Rapid operation is achieved by channel- ling the uncontrolled release of energy of the arc through a solid metal three-phase earth connection. It’s the low impedance of this earth connection that encourages the arc current to flow through the UFES unit, triggering the switch to open and stop the current.

UFES is available as a withdrawable assembly to insert into a panel or as a box mounted on top or on the end cover of a panel. Once fitted, UFES will spring into operation when the flash of an arc forming triggers one of several optical sensors. Arc detection takes only around 2.5 ms and together with three-phase current detection will lead UFES’s primary switching elements to channel the current to earth and break the circuit, quenching the arc before it forms.

Medium-voltage circuit breakers are typically too slow to provide protection against exceptionally high peak short- circuit currents. By installing ABB’s IS-limiter, operators can detect and limit a short-circuit current at the first rise. This ensures that the maximum instantaneous current remains well below the peak short-circuit current level. The device is ideal as a link between an ‘unprotected’ and a ‘protected’ switchboard as it can significantly reduce voltage drops for a more reliable power supply.

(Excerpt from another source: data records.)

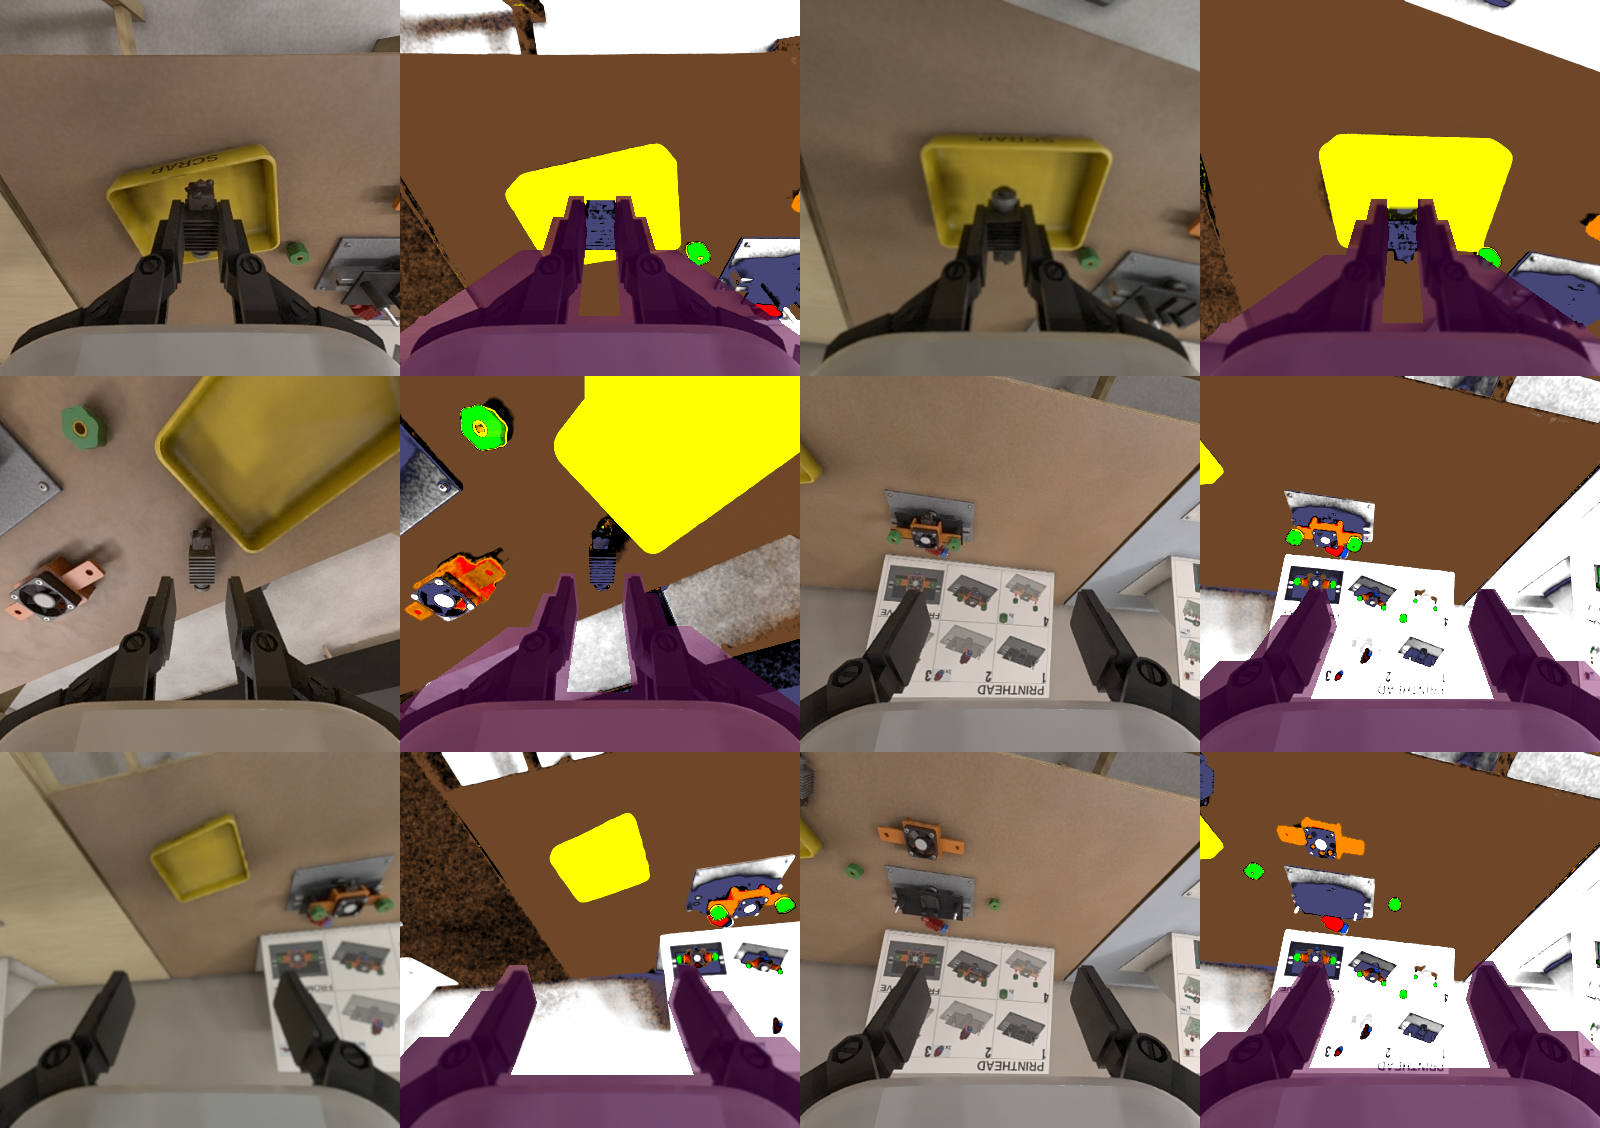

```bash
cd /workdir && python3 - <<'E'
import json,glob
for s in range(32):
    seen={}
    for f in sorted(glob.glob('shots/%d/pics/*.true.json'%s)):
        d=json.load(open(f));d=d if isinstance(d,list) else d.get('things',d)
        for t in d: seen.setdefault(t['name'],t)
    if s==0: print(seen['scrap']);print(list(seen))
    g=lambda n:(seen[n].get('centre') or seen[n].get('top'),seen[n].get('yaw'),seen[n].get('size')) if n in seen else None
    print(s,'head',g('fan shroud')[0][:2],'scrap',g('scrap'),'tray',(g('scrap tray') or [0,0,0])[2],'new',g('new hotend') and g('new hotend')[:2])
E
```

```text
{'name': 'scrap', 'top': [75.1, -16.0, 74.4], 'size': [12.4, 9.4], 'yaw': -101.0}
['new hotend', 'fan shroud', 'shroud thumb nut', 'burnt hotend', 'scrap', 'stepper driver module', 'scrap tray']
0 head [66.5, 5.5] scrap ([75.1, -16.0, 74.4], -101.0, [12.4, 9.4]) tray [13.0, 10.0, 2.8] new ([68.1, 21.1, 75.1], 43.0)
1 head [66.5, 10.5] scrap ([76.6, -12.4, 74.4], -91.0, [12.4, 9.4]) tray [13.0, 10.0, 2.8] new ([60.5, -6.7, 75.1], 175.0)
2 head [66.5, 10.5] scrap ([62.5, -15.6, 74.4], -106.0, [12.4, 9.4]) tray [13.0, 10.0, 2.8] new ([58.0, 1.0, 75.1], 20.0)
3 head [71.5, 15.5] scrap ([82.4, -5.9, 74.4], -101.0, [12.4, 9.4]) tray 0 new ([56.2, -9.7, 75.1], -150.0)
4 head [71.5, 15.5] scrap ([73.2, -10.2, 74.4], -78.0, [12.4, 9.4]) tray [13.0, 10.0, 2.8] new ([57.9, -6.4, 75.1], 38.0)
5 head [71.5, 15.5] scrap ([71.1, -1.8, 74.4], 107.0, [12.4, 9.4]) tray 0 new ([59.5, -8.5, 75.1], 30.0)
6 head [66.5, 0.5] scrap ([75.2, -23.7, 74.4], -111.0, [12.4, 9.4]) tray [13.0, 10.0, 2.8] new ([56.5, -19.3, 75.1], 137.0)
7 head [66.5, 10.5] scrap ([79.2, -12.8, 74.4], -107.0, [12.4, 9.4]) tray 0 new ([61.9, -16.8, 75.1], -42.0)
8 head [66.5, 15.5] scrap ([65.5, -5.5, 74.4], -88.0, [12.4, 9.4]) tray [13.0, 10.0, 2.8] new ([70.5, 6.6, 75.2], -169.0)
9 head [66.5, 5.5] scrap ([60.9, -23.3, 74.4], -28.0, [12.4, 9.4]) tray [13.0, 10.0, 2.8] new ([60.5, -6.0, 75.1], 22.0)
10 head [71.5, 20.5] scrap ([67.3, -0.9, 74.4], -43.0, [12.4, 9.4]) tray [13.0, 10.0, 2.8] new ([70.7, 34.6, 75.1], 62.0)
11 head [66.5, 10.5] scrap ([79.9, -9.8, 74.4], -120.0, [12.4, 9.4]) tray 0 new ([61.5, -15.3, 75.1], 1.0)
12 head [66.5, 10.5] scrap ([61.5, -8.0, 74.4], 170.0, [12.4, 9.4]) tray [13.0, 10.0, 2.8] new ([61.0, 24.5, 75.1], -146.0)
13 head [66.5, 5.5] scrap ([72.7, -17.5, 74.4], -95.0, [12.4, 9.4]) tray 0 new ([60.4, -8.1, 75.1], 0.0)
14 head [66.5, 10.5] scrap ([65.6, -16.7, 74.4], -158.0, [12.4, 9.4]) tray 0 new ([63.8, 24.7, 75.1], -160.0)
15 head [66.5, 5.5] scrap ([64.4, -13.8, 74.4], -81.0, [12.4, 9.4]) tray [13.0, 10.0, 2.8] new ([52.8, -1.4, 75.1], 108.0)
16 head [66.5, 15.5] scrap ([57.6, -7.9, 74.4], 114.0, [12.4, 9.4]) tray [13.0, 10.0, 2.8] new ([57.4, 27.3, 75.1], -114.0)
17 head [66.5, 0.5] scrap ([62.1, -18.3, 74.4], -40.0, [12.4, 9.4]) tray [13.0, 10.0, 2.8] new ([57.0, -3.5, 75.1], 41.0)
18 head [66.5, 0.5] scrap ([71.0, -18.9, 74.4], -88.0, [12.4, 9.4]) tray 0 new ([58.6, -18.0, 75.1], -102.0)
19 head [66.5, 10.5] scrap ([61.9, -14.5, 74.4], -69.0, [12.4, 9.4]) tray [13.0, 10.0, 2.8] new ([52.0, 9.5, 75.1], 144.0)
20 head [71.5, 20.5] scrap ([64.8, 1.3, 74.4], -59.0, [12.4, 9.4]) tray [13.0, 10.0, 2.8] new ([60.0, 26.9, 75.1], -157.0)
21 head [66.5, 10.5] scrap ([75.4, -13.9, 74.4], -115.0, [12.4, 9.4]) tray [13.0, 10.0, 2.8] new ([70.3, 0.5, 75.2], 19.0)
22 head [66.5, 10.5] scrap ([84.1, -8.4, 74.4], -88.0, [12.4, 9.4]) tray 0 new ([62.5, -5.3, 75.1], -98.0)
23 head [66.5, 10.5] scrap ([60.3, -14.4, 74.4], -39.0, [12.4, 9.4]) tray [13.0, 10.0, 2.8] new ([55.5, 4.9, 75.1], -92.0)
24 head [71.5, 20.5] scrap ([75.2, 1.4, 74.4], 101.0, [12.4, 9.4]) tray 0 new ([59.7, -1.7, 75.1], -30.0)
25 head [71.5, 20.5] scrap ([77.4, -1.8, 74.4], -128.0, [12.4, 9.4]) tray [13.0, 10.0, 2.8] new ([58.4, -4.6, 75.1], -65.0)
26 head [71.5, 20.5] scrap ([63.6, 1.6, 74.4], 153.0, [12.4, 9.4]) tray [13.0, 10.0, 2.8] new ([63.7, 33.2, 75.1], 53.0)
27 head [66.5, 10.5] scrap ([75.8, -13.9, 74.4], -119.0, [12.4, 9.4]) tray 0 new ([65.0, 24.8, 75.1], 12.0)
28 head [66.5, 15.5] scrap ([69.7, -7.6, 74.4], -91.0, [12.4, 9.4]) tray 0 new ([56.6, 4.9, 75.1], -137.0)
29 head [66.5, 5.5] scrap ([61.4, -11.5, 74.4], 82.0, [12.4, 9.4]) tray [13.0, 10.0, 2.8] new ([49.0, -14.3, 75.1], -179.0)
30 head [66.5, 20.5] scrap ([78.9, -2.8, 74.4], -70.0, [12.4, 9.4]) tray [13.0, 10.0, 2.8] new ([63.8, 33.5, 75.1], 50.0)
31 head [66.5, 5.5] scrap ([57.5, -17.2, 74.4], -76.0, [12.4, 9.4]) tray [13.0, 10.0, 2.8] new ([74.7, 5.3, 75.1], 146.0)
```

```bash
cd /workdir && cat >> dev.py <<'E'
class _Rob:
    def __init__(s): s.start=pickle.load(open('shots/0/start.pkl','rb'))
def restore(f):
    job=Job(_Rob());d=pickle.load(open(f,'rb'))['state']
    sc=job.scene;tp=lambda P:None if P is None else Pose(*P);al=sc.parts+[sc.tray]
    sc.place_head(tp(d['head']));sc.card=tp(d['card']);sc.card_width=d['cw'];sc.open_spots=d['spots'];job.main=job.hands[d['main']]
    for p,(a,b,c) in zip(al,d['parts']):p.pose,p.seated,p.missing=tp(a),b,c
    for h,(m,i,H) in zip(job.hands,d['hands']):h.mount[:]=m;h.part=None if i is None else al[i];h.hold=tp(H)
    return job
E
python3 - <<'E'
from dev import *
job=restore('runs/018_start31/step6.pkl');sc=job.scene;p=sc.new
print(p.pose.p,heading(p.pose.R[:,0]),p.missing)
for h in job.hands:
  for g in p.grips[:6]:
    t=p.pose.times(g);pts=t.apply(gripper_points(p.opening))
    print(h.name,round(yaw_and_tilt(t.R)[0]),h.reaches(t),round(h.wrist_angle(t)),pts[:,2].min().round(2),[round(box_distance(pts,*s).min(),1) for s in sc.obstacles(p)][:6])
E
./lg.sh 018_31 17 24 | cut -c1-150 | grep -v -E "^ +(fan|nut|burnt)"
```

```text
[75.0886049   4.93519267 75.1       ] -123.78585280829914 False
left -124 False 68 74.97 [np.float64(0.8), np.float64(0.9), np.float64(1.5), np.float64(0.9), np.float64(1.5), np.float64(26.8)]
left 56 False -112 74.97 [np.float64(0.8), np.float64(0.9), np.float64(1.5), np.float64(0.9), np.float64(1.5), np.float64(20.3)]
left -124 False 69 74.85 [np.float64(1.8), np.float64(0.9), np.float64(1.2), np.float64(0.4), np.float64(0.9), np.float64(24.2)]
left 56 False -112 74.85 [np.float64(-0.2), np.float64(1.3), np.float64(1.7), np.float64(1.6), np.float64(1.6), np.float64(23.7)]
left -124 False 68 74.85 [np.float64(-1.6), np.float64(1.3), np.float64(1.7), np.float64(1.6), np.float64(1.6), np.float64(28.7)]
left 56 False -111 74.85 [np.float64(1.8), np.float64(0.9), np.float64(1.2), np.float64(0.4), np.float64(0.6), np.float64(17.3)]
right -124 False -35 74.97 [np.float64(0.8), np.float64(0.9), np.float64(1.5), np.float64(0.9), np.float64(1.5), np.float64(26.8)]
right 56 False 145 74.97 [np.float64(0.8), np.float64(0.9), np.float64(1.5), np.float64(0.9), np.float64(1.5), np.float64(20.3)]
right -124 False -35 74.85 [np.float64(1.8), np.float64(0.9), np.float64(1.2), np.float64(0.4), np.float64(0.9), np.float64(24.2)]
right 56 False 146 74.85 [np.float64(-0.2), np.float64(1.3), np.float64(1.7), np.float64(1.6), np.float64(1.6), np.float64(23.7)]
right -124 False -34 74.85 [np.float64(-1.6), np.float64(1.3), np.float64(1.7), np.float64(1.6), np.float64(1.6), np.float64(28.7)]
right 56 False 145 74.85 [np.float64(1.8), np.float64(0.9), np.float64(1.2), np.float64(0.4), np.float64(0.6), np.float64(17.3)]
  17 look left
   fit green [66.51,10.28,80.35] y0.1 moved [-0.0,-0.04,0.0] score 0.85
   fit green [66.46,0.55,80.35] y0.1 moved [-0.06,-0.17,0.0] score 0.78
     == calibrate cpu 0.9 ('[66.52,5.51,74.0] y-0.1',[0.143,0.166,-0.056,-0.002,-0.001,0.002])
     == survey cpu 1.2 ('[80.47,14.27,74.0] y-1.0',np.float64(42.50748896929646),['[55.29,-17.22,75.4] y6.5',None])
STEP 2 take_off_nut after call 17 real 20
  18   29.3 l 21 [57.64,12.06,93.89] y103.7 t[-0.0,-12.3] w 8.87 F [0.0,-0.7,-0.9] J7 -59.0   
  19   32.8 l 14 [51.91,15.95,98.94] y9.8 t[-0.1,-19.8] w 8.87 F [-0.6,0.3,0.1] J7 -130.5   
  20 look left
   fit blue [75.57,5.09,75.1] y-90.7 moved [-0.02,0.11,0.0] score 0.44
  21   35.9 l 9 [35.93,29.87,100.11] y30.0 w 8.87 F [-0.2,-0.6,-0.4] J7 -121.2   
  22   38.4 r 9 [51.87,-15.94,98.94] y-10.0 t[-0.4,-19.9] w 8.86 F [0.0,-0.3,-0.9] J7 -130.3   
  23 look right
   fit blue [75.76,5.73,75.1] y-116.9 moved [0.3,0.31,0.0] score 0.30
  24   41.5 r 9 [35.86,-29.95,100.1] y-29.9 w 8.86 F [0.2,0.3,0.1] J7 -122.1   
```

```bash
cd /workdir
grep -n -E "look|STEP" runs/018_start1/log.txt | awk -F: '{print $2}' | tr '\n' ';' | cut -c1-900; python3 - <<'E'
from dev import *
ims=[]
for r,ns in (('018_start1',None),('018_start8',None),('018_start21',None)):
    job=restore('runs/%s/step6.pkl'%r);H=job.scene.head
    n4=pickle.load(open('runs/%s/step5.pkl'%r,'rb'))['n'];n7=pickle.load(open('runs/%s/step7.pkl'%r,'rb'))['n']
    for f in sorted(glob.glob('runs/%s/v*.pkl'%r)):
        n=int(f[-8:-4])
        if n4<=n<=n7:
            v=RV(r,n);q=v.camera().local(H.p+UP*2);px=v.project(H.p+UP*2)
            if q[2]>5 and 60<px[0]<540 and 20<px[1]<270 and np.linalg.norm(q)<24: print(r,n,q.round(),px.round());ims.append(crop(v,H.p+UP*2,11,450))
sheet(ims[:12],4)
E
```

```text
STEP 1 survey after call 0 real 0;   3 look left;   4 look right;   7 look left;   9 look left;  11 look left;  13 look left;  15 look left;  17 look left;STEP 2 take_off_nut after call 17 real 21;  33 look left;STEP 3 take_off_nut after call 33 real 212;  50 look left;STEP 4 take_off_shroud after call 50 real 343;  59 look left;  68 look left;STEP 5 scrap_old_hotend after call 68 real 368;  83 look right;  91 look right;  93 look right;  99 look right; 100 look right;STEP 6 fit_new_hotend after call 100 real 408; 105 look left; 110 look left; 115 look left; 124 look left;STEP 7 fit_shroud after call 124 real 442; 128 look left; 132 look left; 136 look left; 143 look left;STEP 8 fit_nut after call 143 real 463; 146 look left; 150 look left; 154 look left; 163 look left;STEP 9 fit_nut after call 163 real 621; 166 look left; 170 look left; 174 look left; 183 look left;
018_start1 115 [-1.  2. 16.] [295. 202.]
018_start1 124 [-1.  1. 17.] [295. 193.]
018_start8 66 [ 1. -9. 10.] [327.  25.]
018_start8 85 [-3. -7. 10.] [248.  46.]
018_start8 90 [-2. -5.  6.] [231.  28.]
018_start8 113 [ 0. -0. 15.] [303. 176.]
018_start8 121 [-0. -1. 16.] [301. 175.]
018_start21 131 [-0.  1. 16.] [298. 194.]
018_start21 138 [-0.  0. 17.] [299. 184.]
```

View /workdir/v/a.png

One advantage is particularly helpful to data centre operators. When operated, the voltage in the parts of the system that are not affected by a short-circuit only drops for a fraction of a millisecond. This means that even sensitive computers
remain protected from drops in the system voltage.

The IS-limiter consists of three independent phases, each made up of an extremely fast switch that can carry a high current but has a low switching capacity and a high rupturing capacity fuse arranged in parallel.

An electronic device inside the IS-limiter monitors the current and at the very first rise of a short-circuit current, it decides whether tripping is necessary. When triggered, a small charge opens the switch on the main conductor within 0.5 ms. The current then continues to flow through the parallel fuse, where it is limited and then finally interrupted as the voltage passes through zero.